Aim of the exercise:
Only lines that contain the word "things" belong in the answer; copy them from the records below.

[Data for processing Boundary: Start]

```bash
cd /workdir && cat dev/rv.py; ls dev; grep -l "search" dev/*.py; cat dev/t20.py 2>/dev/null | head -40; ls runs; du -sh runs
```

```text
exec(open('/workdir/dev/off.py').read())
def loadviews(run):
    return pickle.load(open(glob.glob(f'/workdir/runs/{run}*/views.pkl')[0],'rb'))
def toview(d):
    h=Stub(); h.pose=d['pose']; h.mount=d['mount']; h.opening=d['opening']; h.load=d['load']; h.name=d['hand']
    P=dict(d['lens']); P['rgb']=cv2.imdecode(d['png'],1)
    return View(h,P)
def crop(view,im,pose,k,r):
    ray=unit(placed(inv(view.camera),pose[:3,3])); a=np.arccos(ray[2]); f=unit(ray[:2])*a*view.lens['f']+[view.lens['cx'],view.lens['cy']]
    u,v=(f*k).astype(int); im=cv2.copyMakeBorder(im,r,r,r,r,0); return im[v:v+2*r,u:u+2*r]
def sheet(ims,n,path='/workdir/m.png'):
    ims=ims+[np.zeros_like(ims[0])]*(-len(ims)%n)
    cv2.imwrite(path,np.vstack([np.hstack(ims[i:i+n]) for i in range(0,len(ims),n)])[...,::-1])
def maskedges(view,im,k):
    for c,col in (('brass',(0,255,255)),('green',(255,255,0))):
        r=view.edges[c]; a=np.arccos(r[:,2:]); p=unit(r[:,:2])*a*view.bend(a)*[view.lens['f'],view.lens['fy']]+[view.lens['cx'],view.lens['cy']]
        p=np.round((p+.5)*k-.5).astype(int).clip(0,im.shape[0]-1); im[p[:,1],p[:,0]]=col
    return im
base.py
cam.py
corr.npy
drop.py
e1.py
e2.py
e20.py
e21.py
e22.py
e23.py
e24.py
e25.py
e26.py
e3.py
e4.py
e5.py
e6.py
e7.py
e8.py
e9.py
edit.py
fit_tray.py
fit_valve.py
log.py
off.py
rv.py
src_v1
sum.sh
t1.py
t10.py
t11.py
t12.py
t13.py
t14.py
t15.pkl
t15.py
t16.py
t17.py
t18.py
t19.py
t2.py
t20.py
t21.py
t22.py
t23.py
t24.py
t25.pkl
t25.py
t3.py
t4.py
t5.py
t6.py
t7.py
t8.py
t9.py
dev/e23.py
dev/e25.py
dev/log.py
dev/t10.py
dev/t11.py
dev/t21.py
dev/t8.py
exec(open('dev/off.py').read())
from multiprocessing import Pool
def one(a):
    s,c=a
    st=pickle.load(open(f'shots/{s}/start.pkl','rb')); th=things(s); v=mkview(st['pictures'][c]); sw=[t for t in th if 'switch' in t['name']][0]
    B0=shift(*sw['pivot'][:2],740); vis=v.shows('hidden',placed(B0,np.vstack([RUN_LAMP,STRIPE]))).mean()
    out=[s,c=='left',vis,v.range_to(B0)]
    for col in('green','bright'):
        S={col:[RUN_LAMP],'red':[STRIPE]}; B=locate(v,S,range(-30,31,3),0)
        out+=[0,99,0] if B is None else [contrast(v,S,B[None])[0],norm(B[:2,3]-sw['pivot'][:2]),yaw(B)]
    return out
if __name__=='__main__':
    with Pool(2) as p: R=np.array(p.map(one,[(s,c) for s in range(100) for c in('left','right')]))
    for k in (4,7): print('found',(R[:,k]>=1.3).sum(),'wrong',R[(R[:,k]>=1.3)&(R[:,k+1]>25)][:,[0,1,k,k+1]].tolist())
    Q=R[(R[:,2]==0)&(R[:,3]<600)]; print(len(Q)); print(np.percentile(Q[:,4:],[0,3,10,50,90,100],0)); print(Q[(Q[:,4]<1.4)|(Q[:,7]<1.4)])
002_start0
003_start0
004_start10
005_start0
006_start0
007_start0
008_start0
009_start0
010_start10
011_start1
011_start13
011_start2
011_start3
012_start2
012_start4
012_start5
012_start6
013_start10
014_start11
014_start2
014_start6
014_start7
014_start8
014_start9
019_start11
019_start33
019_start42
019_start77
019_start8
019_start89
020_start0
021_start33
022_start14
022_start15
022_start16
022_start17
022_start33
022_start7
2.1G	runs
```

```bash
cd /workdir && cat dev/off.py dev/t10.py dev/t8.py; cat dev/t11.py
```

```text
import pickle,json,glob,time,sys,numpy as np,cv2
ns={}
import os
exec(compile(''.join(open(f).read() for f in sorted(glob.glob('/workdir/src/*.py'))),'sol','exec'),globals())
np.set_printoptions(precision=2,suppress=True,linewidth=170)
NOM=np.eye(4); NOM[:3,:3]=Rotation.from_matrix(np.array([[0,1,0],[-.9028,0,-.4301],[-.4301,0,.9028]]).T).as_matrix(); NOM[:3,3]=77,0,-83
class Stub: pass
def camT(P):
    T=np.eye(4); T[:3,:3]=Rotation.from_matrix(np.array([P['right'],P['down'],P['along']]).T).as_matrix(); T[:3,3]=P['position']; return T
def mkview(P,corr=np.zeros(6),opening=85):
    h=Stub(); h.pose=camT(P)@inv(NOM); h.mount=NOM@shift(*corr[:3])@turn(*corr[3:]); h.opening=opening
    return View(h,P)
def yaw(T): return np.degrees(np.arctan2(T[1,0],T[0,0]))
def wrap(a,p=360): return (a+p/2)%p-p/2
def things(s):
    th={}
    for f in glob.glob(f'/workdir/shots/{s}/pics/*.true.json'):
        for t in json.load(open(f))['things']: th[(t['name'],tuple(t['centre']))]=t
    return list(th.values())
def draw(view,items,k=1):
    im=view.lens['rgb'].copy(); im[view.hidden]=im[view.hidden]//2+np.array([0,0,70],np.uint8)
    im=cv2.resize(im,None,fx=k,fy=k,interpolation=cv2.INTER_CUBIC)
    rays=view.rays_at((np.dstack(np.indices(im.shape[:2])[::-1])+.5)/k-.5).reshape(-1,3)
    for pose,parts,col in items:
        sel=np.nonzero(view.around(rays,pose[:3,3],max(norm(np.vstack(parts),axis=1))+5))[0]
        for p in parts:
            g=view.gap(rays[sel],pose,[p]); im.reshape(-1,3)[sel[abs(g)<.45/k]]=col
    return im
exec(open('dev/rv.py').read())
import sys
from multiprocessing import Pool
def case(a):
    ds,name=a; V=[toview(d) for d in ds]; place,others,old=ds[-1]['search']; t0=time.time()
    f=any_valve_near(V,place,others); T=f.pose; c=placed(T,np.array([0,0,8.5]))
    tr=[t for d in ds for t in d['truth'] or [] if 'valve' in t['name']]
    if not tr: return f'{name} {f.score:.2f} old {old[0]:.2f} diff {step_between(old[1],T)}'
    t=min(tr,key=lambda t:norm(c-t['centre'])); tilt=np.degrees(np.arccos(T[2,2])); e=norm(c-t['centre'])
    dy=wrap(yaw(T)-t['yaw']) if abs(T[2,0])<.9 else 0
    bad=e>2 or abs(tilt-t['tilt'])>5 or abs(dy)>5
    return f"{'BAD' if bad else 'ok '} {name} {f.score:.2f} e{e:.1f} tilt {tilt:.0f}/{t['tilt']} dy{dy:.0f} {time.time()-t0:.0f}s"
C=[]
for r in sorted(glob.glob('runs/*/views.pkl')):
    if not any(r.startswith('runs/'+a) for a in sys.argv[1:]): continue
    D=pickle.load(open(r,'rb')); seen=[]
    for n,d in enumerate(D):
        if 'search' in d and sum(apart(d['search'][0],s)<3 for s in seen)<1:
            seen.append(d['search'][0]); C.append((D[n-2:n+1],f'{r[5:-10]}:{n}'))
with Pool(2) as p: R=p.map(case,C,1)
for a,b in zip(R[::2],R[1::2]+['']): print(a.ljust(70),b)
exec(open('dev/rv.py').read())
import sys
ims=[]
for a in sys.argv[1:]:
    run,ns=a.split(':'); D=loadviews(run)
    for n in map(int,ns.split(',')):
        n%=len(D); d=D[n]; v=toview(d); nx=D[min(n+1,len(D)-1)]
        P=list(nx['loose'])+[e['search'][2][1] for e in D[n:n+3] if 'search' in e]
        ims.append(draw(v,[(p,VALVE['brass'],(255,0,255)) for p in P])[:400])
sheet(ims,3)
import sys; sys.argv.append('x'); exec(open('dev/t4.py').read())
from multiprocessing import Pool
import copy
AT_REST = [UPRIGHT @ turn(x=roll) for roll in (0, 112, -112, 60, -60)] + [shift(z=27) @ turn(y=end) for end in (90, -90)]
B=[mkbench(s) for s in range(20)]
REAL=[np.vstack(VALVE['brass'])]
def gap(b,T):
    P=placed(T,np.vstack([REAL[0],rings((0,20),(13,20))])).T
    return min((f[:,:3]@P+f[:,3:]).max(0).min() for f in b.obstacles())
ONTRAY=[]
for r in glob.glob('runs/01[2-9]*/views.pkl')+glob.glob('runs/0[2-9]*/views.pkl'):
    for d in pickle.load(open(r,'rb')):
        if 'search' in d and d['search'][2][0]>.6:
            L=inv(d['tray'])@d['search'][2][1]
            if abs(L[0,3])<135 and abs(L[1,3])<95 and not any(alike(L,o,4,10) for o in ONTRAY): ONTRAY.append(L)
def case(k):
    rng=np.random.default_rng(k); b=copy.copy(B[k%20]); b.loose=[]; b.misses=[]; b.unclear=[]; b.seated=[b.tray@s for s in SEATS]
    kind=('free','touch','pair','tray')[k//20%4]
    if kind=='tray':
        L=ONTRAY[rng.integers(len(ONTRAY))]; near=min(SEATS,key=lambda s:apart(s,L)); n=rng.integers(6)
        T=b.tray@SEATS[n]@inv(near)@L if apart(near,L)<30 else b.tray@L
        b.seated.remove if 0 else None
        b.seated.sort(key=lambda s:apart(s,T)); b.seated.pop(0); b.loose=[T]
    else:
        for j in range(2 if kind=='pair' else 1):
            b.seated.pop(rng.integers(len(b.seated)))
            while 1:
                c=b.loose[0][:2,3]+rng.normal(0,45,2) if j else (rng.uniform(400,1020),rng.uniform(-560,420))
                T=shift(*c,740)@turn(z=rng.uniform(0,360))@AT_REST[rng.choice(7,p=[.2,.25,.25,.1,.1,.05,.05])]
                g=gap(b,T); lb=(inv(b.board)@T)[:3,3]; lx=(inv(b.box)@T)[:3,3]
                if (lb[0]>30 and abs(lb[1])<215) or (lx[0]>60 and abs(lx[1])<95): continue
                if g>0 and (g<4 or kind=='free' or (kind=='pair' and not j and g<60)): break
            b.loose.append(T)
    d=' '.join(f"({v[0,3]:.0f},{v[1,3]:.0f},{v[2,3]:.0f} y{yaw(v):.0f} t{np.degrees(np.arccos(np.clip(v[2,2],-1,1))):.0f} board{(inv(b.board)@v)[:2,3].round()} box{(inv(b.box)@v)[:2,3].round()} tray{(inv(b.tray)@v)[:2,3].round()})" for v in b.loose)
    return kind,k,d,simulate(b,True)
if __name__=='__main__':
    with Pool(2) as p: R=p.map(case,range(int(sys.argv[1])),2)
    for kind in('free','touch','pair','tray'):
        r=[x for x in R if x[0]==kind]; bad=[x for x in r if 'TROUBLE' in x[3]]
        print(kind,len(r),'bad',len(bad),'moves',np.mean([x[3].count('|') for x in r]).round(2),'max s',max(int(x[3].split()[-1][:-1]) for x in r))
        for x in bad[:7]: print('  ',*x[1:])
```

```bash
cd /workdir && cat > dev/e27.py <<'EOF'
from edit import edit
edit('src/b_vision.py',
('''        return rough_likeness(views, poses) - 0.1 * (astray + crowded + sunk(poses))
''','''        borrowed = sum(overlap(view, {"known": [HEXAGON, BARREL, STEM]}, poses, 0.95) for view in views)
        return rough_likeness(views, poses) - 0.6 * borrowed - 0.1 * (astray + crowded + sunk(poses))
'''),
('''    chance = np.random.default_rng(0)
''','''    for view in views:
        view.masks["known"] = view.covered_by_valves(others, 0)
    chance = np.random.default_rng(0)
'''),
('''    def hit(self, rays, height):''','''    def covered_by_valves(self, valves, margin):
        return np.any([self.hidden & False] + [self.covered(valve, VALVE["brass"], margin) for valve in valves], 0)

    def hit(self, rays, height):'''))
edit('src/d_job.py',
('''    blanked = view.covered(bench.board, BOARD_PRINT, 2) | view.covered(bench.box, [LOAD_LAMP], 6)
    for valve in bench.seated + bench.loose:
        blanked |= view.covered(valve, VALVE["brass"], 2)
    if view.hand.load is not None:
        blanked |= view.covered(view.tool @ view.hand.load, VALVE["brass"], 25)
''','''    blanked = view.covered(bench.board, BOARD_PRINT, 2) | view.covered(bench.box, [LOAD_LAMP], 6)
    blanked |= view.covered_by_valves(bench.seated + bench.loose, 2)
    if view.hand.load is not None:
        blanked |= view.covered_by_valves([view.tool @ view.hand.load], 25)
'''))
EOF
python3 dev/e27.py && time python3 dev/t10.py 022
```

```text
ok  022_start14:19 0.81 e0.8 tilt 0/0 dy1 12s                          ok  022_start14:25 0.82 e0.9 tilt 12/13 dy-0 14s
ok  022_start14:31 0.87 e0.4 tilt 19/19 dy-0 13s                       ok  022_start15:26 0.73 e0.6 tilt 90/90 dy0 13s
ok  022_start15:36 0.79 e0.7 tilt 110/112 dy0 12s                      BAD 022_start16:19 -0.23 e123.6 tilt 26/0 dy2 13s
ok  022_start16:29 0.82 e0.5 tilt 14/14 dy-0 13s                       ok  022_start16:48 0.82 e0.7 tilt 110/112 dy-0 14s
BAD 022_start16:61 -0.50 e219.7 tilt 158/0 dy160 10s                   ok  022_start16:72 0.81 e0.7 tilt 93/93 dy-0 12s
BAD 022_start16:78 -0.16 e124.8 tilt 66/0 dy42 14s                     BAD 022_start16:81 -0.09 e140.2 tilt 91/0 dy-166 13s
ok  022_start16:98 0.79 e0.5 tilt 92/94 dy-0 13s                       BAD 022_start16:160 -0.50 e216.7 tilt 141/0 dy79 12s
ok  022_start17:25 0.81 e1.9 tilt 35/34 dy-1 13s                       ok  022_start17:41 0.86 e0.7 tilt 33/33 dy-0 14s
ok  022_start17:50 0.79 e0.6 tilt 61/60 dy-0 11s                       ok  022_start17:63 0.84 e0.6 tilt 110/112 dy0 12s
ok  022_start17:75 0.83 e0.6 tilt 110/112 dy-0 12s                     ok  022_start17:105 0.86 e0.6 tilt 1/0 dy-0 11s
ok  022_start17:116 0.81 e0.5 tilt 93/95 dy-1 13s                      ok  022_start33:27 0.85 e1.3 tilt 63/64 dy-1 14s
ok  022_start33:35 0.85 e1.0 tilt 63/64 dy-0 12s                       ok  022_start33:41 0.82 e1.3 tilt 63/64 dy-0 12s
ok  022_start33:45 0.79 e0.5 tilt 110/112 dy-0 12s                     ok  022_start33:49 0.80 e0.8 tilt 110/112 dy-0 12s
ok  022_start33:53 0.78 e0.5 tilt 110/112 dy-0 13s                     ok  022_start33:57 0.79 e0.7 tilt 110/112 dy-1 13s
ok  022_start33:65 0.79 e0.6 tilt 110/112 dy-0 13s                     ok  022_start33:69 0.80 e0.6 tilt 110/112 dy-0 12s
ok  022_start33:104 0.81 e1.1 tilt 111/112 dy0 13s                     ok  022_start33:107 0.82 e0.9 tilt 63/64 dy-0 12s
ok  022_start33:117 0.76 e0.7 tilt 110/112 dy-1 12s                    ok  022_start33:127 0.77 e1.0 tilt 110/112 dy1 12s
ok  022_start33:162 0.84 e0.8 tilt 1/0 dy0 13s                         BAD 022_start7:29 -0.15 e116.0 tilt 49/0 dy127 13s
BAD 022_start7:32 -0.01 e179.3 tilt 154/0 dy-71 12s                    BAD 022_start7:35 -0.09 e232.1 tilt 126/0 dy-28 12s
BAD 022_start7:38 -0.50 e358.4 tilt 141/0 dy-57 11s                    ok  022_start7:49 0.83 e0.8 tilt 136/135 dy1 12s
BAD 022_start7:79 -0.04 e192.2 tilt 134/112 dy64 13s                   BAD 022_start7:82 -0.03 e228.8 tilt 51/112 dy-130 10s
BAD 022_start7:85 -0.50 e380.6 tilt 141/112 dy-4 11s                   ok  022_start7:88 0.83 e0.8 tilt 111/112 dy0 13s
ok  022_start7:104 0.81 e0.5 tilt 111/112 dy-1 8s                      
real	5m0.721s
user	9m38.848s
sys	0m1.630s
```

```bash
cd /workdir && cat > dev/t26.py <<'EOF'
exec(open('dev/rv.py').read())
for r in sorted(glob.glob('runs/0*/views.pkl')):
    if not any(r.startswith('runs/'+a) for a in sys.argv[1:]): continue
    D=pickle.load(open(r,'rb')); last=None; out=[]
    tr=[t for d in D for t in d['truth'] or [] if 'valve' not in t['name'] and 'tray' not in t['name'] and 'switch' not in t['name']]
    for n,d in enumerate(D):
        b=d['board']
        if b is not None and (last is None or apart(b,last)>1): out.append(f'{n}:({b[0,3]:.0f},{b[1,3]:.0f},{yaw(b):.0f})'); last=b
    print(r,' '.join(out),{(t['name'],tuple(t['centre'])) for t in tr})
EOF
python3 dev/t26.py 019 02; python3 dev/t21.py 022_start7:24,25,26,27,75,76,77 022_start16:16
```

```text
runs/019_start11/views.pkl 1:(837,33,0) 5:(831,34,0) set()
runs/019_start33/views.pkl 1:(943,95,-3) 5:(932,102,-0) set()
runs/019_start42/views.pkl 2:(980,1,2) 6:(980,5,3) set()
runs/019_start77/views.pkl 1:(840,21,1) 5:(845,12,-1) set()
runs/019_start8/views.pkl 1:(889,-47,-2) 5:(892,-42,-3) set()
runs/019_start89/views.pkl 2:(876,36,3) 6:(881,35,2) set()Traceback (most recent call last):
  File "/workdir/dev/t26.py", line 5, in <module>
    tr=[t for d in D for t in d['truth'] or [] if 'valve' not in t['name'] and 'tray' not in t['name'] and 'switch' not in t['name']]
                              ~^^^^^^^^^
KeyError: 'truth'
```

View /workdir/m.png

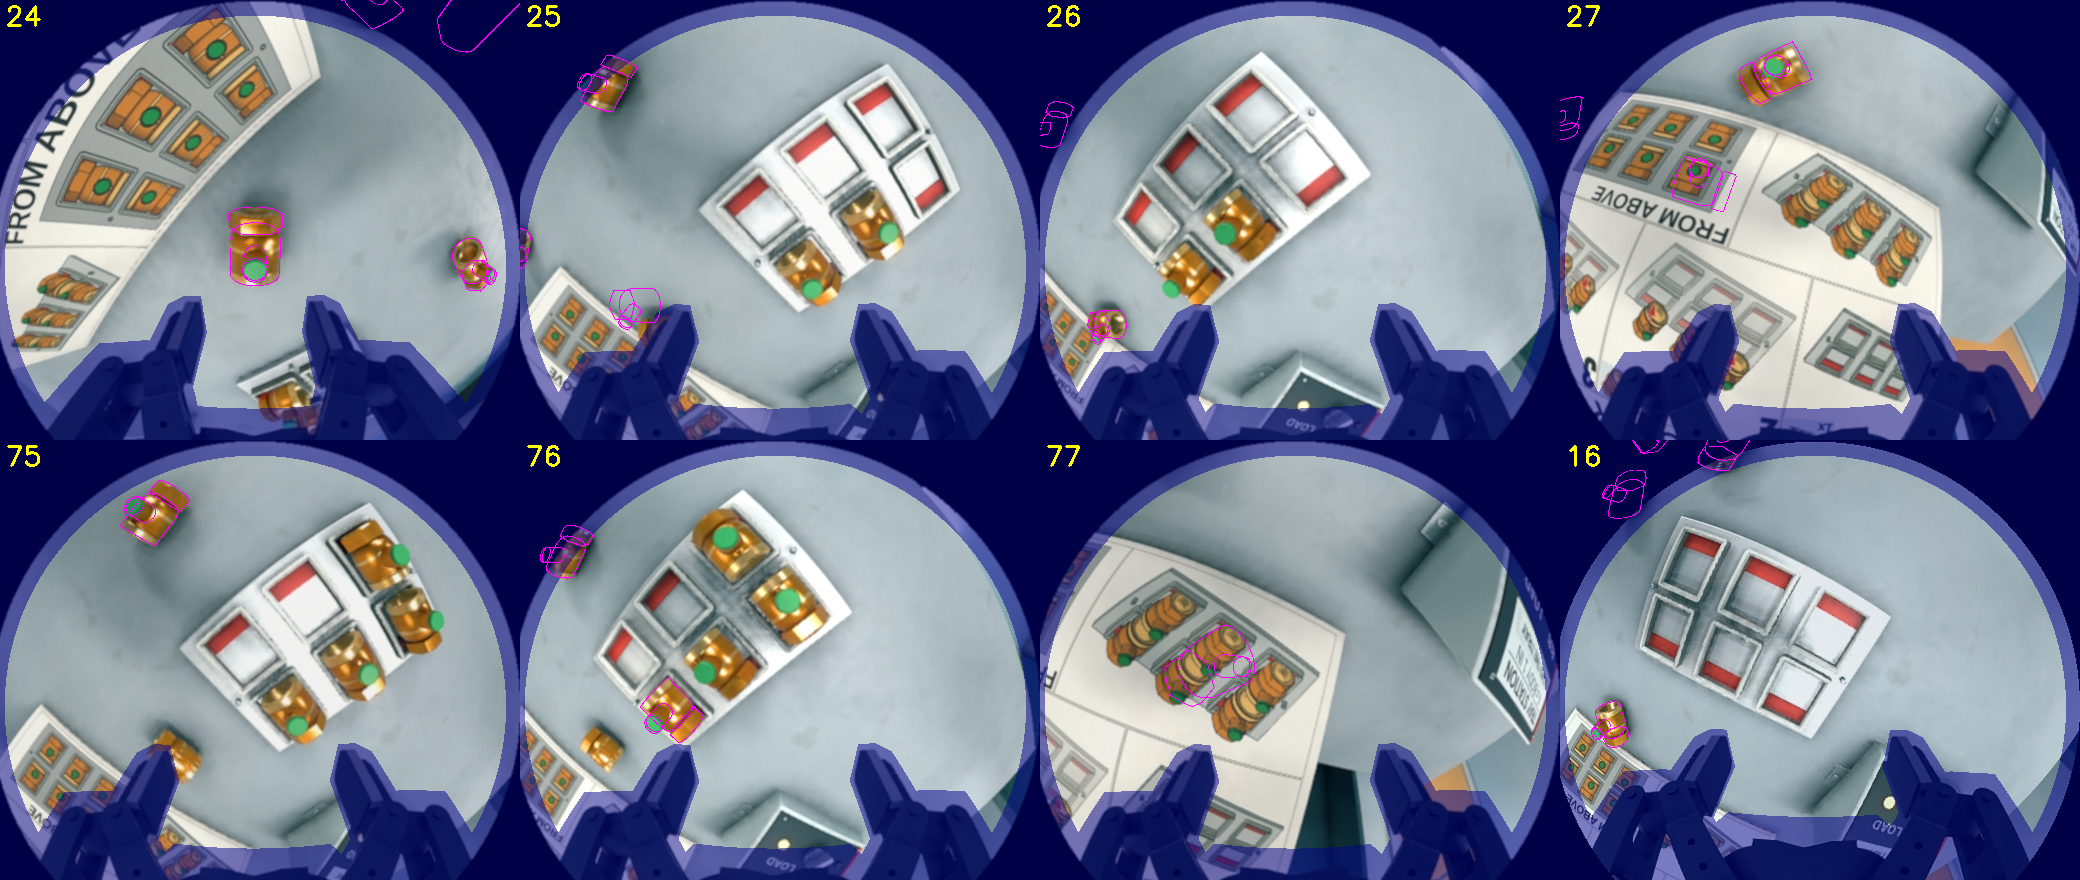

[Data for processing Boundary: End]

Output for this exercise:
    st=pickle.load(open(f'shots/{s}/start.pkl','rb')); th=things(s); v=mkview(st['pictures'][c]); sw=[t for t in th if 'switch' in t['name']][0]
def things(s):
        for t in json.load(open(f))['things']: th[(t['name'],tuple(t['centre']))]=t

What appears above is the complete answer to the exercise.